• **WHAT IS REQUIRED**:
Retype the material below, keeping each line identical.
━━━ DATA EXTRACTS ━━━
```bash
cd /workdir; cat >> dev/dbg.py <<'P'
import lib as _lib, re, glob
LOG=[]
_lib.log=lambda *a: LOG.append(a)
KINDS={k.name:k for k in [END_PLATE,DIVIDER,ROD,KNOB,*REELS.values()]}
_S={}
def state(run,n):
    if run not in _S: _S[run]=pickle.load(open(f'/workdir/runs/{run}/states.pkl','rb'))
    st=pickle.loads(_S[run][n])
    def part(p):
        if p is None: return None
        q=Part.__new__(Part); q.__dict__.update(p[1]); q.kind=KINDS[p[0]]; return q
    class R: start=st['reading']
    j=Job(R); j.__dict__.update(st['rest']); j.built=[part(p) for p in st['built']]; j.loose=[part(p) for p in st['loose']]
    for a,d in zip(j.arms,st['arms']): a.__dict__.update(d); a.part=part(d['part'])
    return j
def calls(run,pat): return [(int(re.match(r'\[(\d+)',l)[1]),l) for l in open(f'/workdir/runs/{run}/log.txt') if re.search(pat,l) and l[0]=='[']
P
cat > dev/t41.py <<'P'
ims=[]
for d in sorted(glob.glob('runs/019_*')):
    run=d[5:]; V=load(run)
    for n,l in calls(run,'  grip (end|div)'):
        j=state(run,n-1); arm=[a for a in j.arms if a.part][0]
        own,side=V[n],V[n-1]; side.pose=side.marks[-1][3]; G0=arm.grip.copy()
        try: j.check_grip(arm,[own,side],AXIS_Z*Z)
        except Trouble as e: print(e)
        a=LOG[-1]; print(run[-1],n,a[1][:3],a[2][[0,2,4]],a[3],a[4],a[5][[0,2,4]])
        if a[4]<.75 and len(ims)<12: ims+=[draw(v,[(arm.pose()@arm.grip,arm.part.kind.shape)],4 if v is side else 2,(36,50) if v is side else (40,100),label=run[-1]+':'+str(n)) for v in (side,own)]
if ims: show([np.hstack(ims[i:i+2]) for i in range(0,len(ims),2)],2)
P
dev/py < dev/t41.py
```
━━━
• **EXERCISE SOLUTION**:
```bash
cd /workdir; cat >> dev/dbg.py <<'P'
import lib as _lib, re, glob
LOG=[]
_lib.log=lambda *a: LOG.append(a)
KINDS={k.name:k for k in [END_PLATE,DIVIDER,ROD,KNOB,*REELS.values()]}
_S={}
def state(run,n):
    if run not in _S: _S[run]=pickle.load(open(f'/workdir/runs/{run}/states.pkl','rb'))
    st=pickle.loads(_S[run][n])
    def part(p):
        if p is None: return None
        q=Part.__new__(Part); q.__dict__.update(p[1]); q.kind=KINDS[p[0]]; return q
    class R: start=st['reading']
    j=Job(R); j.__dict__.update(st['rest']); j.built=[part(p) for p in st['built']]; j.loose=[part(p) for p in st['loose']]
    for a,d in zip(j.arms,st['arms']): a.__dict__.update(d); a.part=part(d['part'])
    return j
def calls(run,pat): return [(int(re.match(r'\[(\d+)',l)[1]),l) for l in open(f'/workdir/runs/{run}/log.txt') if re.search(pat,l) and l[0]=='[']
P
cat > dev/t41.py <<'P'
ims=[]
for d in sorted(glob.glob('runs/019_*')):
    run=d[5:]; V=load(run)
    for n,l in calls(run,'  grip (end|div)'):
        j=state(run,n-1); arm=[a for a in j.arms if a.part][0]
        own,side=V[n],V[n-1]; side.pose=side.marks[-1][3]; G0=arm.grip.copy()
        try: j.check_grip(arm,[own,side],AXIS_Z*Z)
        except Trouble as e: print(e)
        a=LOG[-1]; print(run[-1],n,a[1][:3],a[2][[0,2,4]],a[3],a[4],a[5][[0,2,4]])
        if a[4]<.75 and len(ims)<12: ims+=[draw(v,[(arm.pose()@arm.grip,arm.part.kind.shape)],4 if v is side else 2,(36,50) if v is side else (40,100),label=run[-1]+':'+str(n)) for v in (side,own)]
if ims: show([np.hstack(ims[i:i+2]) for i in range(0,len(ims),2)],2)
P
dev/py < dev/t41.py
```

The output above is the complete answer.